Her hand dropped to her side. Confusion contorted her face. “Come again? I saw the obituary. It was the talk of everyone at the school. A lot of them were at the funeral. They told me about it. Peter, are you all right? I mean, you’ve gone through an awful lot. If you’re having a hard time dealing with all of this, you can always talk
—”
“Don’t analyze me, Amy,” he said. He pushed past her and entered the living room, a softly lit area furnished with a claw-foot sofa, a floor-to-ceiling bookshelf, and two ornately carved end tables each topped with a brass lamp. Amy kept her laptop on an antique secretary’s desk in the corner. “I already have a shrink and do enough talking. I need a computer. Is your laptop still in here?”
How was he able to recall details of Amy Cantori’s house when he couldn’t even remember what happened yesterday?
Leaving her in the foyer, he found the computer on the desk, opened it, and sat in the chair.

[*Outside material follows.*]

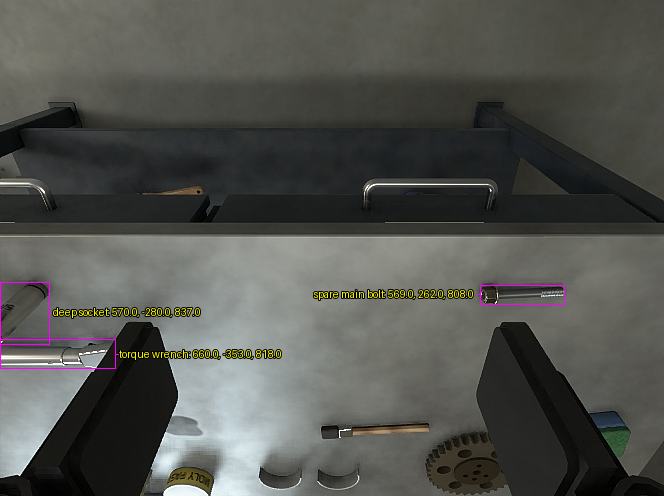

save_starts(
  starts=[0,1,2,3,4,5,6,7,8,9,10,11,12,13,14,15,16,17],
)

But Amy was right there, shutting the laptop before he could get his hands on the keyboard. “Not till you tell me what’s going on.”
Peter sighed and sat back. “Okay, I don’t think Karen and Lilly died in a car accident.”
Lawrence Habit pulled his Lincoln into the driveway behind Peter Ryan’s Volkswagen, blocking any getaway. He cut the engine, removed his sunglasses, and examined his face in the rearview mirror. He hadn’t been particularly attractive even before the scar; he could admit that. He traced his finger along the length of the scar. It was smooth and numb and at various points sent electric zingers to remote locations on his face. It ached at the moment. It always did right before a kill.
Lawrence smiled at himself, checked his teeth, then tossed the glasses on the passenger seat and exited the vehicle. He made no attempt at being covert. For one thing, he was too big to be sneaking around, with his broad shoulders, deep chest, and thick arms. And second, that just wasn’t the way he operated. He wasn’t arrogant about it; on the contrary, he never boasted about his success rate. His foster dad had taught him that a humble man was a respected man. And an arrogant man would eventually wind up a prematurely dead man. Lawrence considered that the fear of death caused some in his profession to sneak and slink around, hiding in shadows and using the element of surprise. But to him, death was
a nonnegotiable part of life, something everyone had to deal with regardless of location or situation or occupation, so he dealt with it. He dealt with the fear head-on, not out of arrogance but out of practicality.
At the front door he didn’t bother to knock. He looked side to side and across the street, checking to make sure no neighbors were nosing around outside. The last thing he needed was for some little old lady out for a walk with her dog to witness him forcibly entering the home. She’d call the cops for sure, and those local schmucks were idiots. Fortunately the large maple and other assorted shrubs on the property provided seclusion and privacy the woman must have enjoyed. No wonder she had the front porch so comfortably furnished. It was a place where she no doubt spent much of her time.
Drawing his silencer-equipped Smith & Wesson from his shoulder holster, Lawrence took one step forward, lifted his right foot, and planted it solidly just to the left of the door handle. The door shot open, splintering the wood along the jamb, and Lawrence rushed in.